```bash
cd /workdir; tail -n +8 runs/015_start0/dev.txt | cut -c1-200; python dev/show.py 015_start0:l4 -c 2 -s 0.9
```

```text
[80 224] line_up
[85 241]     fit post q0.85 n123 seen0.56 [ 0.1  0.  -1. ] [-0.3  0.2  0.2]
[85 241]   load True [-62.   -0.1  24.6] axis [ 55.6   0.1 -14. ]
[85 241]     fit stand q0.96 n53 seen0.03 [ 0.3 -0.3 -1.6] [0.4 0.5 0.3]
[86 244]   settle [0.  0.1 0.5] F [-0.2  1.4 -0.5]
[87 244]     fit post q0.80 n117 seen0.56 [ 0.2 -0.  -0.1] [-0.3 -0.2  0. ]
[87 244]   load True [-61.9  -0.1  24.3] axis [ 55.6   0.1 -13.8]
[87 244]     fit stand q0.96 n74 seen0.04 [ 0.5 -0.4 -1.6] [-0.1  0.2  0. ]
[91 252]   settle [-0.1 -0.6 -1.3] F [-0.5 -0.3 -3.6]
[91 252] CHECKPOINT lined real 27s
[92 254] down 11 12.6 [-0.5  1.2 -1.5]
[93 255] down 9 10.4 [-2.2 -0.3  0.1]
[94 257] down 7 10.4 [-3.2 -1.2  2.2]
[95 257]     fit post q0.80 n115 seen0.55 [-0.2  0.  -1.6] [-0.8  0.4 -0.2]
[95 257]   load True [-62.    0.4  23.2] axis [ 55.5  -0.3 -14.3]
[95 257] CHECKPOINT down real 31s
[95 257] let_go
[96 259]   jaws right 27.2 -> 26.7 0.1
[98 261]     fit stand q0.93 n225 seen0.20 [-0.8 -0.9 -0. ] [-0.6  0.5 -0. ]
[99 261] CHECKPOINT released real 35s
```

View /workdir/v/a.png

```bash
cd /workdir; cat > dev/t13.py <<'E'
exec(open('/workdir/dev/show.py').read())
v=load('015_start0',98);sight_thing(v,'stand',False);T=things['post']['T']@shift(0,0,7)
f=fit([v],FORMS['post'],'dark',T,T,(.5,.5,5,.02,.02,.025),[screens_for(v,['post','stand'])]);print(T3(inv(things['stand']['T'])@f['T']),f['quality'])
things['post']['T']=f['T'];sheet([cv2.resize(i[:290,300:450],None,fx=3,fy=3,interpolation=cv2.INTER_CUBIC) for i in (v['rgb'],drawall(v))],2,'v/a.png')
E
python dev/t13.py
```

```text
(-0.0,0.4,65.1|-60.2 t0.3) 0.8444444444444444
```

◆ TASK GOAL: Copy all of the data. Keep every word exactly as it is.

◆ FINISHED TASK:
```bash
cd /workdir; tail -n +8 runs/015_start0/dev.txt | cut -c1-200; python dev/show.py 015_start0:l4 -c 2 -s 0.9
```

```text
[80 224] line_up
[85 241]     fit post q0.85 n123 seen0.56 [ 0.1  0.  -1. ] [-0.3  0.2  0.2]
[85 241]   load True [-62.   -0.1  24.6] axis [ 55.6   0.1 -14. ]
[85 241]     fit stand q0.96 n53 seen0.03 [ 0.3 -0.3 -1.6] [0.4 0.5 0.3]
[86 244]   settle [0.  0.1 0.5] F [-0.2  1.4 -0.5]
[87 244]     fit post q0.80 n117 seen0.56 [ 0.2 -0.  -0.1] [-0.3 -0.2  0. ]
[87 244]   load True [-61.9  -0.1  24.3] axis [ 55.6   0.1 -13.8]
[87 244]     fit stand q0.96 n74 seen0.04 [ 0.5 -0.4 -1.6] [-0.1  0.2  0. ]
[91 252]   settle [-0.1 -0.6 -1.3] F [-0.5 -0.3 -3.6]
[91 252] CHECKPOINT lined real 27s
[92 254] down 11 12.6 [-0.5  1.2 -1.5]
[93 255] down 9 10.4 [-2.2 -0.3  0.1]
[94 257] down 7 10.4 [-3.2 -1.2  2.2]
[95 257]     fit post q0.80 n115 seen0.55 [-0.2  0.  -1.6] [-0.8  0.4 -0.2]
[95 257]   load True [-62.    0.4  23.2] axis [ 55.5  -0.3 -14.3]
[95 257] CHECKPOINT down real 31s
[95 257] let_go
[96 259]   jaws right 27.2 -> 26.7 0.1
[98 261]     fit stand q0.93 n225 seen0.20 [-0.8 -0.9 -0. ] [-0.6  0.5 -0. ]
[99 261] CHECKPOINT released real 35s
```

View /workdir/v/a.png

```bash
cd /workdir; cat > dev/t13.py <<'E'
exec(open('/workdir/dev/show.py').read())
v=load('015_start0',98);sight_thing(v,'stand',False);T=things['post']['T']@shift(0,0,7)
f=fit([v],FORMS['post'],'dark',T,T,(.5,.5,5,.02,.02,.025),[screens_for(v,['post','stand'])]);print(T3(inv(things['stand']['T'])@f['T']),f['quality'])
things['post']['T']=f['T'];sheet([cv2.resize(i[:290,300:450],None,fx=3,fy=3,interpolation=cv2.INTER_CUBIC) for i in (v['rgb'],drawall(v))],2,'v/a.png')
E
python dev/t13.py
```

```text
(-0.0,0.4,65.1|-60.2 t0.3) 0.8444444444444444
```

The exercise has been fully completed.